1 | You further agree that because this Release Certificate specifically covers known and unknown claims, you waive your rights under Section 1542 of the California Civil Code or under any other comparable law of another jurisdiction that limits a general release to claims that are known to exist at the date of this release. Section 1542 of the California Civil Code states as follows: “A general release does not extend to claims which the creditor does not know or suspect to exist in his favor at the time of executing the release, which if known by him must have materially affected his settlement with the debtor.” |
The parties agree that this Release Certificate and the Employment Agreement contain all of our agreements and understandings with respect to their subject matter, and may not be contradicted by evidence of any prior or contemporaneous agreement, except to the extent that the provisions of any such agreement have been expressly referred to in this Release Certificate or the Employment Agreement as having continued effect.

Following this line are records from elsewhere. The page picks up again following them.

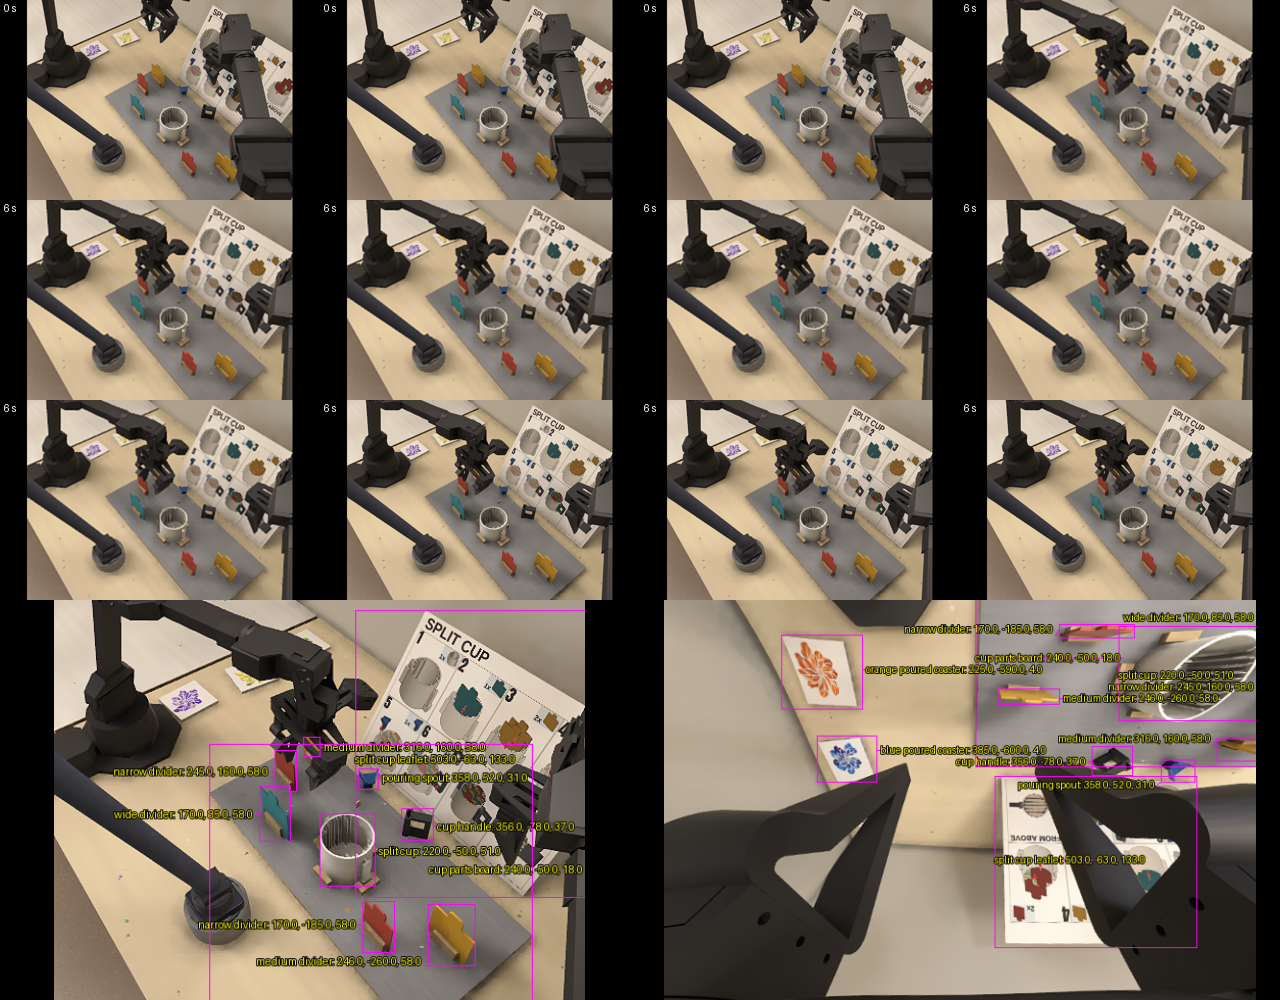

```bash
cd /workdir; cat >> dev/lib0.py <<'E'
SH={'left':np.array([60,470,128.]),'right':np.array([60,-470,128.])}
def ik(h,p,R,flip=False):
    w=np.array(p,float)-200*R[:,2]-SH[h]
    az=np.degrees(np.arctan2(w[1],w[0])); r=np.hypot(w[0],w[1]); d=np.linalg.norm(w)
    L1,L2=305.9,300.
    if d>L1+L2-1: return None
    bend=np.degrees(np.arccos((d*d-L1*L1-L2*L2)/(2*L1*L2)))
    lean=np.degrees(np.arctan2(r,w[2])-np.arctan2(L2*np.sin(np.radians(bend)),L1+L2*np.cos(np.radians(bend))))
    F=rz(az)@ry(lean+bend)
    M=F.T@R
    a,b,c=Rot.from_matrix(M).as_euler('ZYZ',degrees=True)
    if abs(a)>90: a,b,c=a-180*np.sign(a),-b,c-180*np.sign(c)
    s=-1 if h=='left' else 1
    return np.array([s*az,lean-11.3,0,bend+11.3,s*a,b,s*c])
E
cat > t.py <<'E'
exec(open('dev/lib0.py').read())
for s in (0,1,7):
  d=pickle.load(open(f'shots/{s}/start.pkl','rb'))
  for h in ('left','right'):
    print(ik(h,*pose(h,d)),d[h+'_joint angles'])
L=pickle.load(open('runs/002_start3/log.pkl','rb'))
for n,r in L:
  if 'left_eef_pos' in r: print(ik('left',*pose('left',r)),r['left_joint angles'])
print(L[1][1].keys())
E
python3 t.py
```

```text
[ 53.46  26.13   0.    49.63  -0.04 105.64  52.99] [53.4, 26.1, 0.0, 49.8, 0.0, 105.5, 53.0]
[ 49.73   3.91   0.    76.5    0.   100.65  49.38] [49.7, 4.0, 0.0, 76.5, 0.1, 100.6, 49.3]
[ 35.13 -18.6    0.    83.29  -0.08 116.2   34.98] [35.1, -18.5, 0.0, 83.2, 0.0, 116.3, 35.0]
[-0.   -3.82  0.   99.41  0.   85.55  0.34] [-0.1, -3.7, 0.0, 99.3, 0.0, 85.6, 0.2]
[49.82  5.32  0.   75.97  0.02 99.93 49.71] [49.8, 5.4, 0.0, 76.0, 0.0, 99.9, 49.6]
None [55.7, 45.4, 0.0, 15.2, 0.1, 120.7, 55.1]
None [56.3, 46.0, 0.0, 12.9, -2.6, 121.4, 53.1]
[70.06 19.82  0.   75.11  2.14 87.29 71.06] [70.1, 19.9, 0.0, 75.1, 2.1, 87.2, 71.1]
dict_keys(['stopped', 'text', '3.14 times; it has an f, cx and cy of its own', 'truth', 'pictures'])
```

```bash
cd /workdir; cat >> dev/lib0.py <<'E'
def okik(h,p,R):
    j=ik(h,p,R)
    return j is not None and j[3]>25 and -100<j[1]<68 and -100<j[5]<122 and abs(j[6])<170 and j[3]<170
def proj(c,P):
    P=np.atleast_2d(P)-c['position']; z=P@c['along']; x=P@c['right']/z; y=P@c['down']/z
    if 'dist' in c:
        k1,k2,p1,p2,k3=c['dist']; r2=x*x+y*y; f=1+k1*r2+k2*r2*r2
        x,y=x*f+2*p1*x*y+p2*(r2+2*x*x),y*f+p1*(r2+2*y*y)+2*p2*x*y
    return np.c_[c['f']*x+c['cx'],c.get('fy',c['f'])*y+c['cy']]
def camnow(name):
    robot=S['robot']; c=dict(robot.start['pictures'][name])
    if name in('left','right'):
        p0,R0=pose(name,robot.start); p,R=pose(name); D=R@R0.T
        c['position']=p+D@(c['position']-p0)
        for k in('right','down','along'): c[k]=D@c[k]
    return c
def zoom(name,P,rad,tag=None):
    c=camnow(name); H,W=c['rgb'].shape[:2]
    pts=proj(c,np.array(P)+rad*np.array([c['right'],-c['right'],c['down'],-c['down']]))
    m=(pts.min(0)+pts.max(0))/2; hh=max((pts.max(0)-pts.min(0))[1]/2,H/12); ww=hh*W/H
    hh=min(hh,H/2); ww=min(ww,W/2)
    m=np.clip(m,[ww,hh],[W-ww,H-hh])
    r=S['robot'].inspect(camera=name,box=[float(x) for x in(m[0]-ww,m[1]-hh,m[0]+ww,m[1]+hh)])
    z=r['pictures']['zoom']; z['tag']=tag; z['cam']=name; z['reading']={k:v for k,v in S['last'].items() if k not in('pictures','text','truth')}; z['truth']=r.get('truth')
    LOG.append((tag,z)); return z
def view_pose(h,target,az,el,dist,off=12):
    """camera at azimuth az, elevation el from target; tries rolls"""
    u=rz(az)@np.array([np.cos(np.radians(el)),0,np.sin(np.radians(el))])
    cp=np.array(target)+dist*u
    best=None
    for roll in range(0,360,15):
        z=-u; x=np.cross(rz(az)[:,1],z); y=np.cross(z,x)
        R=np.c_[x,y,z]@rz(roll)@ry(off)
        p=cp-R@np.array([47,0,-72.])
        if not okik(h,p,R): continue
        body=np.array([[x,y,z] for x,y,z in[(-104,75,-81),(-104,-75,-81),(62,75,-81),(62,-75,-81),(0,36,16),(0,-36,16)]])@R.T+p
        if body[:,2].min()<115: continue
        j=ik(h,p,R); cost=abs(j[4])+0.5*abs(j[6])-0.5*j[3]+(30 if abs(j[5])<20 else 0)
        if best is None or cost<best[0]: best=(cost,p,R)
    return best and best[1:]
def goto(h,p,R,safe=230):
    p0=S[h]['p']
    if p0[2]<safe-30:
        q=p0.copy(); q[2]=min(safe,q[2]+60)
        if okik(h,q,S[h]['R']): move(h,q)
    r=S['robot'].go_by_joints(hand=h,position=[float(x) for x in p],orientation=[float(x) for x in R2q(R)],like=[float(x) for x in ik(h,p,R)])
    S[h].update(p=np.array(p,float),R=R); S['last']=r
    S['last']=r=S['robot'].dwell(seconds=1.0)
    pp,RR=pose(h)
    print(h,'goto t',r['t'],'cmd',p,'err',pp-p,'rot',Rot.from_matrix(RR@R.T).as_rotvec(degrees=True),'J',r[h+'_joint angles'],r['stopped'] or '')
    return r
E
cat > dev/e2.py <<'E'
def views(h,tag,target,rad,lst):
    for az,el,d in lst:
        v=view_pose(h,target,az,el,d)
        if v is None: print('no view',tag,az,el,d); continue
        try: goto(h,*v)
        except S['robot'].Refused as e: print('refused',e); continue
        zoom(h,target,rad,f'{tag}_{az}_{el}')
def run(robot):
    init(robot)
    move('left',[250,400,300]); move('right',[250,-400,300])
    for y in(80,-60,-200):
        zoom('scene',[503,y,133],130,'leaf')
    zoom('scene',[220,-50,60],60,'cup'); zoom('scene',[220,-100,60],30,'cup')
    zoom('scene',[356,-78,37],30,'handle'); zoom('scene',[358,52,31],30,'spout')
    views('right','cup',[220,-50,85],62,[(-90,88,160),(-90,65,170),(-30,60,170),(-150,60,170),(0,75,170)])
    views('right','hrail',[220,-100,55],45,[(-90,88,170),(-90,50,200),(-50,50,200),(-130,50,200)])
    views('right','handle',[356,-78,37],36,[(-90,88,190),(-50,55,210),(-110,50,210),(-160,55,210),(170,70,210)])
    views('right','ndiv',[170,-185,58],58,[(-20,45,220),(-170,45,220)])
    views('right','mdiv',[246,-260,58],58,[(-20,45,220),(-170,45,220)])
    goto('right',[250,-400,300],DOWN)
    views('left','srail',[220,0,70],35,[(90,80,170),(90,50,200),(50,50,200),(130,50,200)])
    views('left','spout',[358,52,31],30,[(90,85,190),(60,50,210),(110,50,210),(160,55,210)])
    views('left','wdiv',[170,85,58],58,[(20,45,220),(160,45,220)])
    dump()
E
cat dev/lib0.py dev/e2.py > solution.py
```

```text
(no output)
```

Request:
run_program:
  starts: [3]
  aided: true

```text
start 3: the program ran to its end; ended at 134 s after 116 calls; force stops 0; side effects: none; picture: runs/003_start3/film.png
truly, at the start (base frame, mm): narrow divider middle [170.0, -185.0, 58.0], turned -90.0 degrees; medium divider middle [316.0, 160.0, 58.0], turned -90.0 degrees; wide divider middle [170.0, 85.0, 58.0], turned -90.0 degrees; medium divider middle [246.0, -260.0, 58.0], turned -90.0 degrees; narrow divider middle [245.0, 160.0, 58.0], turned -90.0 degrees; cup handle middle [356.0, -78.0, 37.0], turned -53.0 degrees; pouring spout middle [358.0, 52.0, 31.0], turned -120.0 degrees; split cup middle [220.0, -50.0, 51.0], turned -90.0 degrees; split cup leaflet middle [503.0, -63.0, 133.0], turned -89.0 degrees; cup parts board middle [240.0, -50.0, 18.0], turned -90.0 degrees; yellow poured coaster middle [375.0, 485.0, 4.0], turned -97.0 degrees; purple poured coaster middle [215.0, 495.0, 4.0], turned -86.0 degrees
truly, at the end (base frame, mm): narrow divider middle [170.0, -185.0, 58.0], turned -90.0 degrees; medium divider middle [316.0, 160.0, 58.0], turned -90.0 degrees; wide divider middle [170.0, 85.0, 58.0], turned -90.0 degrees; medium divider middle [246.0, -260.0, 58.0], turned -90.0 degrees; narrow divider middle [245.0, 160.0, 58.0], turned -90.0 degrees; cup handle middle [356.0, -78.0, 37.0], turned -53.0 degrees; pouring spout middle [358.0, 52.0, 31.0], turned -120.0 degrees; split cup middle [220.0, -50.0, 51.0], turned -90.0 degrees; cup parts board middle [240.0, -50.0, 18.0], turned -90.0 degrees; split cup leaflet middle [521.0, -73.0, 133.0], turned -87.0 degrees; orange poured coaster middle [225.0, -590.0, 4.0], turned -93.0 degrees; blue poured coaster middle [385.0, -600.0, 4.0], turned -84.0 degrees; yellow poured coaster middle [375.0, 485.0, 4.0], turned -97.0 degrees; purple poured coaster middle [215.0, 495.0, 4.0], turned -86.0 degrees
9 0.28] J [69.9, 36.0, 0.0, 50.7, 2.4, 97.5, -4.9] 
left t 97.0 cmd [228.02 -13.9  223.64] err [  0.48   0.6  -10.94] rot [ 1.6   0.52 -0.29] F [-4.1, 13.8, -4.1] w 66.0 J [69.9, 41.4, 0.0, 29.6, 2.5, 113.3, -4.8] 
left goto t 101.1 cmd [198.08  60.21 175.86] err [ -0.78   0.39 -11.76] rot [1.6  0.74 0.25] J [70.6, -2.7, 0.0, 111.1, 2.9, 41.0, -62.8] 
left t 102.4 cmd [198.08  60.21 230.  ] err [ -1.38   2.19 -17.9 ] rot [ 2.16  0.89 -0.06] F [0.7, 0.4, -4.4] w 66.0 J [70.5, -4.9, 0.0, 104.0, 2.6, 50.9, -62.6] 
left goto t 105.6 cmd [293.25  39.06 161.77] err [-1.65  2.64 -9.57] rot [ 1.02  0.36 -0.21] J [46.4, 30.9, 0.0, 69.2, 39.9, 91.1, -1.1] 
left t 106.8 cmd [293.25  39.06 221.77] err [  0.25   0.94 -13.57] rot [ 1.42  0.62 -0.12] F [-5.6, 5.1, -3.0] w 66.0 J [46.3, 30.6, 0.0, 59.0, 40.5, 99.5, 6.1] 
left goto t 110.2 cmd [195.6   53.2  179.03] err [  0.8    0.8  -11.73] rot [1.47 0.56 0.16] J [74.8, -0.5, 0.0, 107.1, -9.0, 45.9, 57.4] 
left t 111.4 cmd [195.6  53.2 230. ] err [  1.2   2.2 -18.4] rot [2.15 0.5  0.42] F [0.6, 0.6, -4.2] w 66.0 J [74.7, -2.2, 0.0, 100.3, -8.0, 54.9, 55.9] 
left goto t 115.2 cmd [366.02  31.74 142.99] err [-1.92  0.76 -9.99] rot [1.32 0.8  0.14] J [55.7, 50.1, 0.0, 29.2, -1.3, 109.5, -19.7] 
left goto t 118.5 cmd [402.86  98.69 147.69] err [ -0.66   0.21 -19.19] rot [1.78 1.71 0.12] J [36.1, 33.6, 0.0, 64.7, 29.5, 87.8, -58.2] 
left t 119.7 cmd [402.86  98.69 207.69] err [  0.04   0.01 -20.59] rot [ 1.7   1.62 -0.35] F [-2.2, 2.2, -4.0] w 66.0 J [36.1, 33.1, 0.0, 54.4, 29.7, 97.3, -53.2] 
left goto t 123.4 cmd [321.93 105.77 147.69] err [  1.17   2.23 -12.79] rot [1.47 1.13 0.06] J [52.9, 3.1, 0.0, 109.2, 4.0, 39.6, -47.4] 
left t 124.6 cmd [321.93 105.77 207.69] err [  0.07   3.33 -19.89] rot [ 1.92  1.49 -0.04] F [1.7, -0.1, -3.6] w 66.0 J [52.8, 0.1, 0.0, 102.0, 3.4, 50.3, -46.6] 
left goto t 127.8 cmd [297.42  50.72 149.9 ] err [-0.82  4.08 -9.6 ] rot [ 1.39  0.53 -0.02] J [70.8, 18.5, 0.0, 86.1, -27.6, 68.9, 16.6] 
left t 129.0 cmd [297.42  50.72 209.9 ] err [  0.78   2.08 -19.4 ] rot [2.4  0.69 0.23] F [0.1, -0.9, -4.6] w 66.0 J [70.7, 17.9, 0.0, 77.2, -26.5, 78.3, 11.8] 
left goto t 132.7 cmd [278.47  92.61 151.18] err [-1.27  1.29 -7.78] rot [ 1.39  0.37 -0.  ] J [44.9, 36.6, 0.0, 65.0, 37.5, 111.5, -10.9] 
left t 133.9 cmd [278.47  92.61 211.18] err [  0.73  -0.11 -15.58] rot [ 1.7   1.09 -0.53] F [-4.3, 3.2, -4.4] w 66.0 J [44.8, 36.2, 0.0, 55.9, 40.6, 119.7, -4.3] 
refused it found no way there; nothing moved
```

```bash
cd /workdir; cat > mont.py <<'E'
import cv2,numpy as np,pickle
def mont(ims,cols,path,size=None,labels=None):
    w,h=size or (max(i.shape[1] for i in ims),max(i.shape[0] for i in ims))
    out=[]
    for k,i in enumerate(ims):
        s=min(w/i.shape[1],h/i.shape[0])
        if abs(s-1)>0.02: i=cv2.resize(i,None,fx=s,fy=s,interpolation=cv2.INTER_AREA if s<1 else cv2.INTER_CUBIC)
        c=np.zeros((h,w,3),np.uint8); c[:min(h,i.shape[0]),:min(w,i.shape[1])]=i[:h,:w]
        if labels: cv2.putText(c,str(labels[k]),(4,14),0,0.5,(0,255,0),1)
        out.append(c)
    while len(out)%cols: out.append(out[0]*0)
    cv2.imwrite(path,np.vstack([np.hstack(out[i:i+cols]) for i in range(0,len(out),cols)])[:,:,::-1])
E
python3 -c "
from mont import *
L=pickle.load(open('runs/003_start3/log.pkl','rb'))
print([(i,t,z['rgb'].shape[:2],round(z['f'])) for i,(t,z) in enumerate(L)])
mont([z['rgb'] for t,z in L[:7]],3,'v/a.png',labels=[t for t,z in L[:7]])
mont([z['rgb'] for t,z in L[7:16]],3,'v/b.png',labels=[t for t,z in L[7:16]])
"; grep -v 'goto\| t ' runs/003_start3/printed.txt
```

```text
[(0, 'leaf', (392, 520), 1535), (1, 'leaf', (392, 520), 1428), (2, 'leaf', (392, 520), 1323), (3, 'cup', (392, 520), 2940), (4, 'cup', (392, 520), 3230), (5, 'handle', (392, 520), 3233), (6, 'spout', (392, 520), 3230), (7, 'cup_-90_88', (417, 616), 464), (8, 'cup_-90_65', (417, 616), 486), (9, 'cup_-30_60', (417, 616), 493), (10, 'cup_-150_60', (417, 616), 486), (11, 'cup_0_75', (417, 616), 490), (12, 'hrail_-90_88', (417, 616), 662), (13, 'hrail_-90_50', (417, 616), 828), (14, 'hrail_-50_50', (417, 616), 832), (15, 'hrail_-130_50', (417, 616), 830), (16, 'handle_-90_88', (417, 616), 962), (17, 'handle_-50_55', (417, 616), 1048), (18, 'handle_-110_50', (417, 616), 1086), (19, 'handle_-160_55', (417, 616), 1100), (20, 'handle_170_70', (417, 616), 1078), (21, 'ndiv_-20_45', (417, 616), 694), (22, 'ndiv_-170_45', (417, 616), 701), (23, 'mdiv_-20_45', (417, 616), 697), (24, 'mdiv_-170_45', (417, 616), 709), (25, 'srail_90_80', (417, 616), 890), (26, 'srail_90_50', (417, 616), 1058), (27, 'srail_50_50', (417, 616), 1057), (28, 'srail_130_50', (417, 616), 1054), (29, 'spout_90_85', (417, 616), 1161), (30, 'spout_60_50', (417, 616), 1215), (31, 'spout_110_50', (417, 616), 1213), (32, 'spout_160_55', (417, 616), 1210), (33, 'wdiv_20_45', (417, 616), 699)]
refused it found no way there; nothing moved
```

It is agreed that this Release Certificate shall be governed by the laws of the State of California. If any provision of this Release Certificate or its application to any person, place or circumstance is held by a court of competent jurisdiction to be invalid, unenforceable or void, then the remainder of this Release Certificate and such provision as applied to other person, places and circumstances shall remain in full force and effect.
Notwithstanding anything contained in this Release Certificate to the contrary, the Company acknowledges and agrees that Employee is not releasing the Company from any claims for indemnification that Employee may have against the Company arising from or related to Employee’s status as an officer of the Company whether such rights to indemnification arise from the Company’s Articles of Incorporation, Bylaws or by statute, contract or otherwise.
Please note that this Release Certificate may not be signed before the last day of your employment with the Company, and that your eligibility for severance benefits is conditioned upon meeting the terms set forth in your Employment Agreement.